Measurement doesn’t always come naturally. However, if you’ll watch for opportunities to measure campaigns at key target audience touch-points, you’ll find that it provides a load of information that you can refer back on when making future marketing decisions.

There may be as many possible ways to track campaigns as there are campaigns. The examples above are just a few to get you going. Here are some caveats to keep in mind as and after you gather numbers:

  • When you interpret numbers, think like a statistician. Is your sample size large enough to interpret accurately to your desired level of confidence? If not, be very careful before acting on this information. You don’t want to significantly change a campaign based on information that doesn’t accurately represent the entire situation. (i.e., don’t assume that because the coin landed on heads the first three times that it will do that all the time).
  • Remember: not everyone follows the rules. You can’t track every visit to your website from a print ad just because you added a vanity URL: some visitors will ignore the URL you provided and just type in your domain name or go through Google.

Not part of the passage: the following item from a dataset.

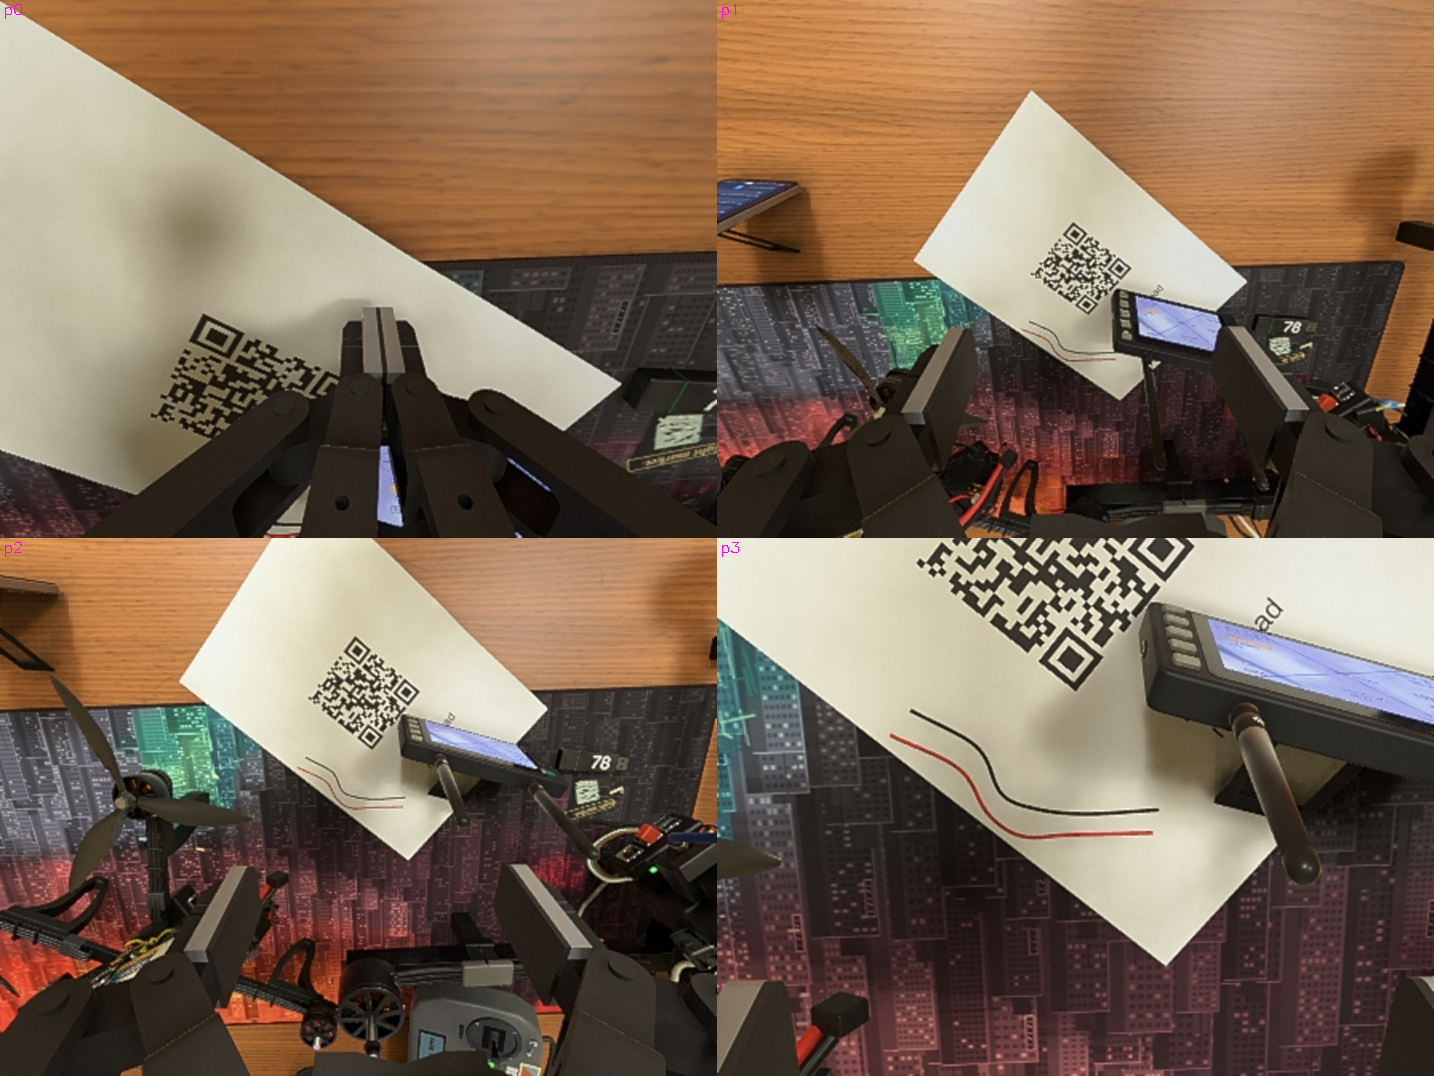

In these cases, you’re not tracking actual results, but instead gathering info that is useful for comparing the relative performance of print ads. For example, if one print ad drove 70 site visits and another drove 210, you could surmise that the second ad was three times as successful in driving traffic in general (though this doesn’t help you determine how many others might have visited as well).

  • Everything is tied to everything. Watch for patterns. It’s quite possible that you’ll find interesting causal relationships that you didn’t expect!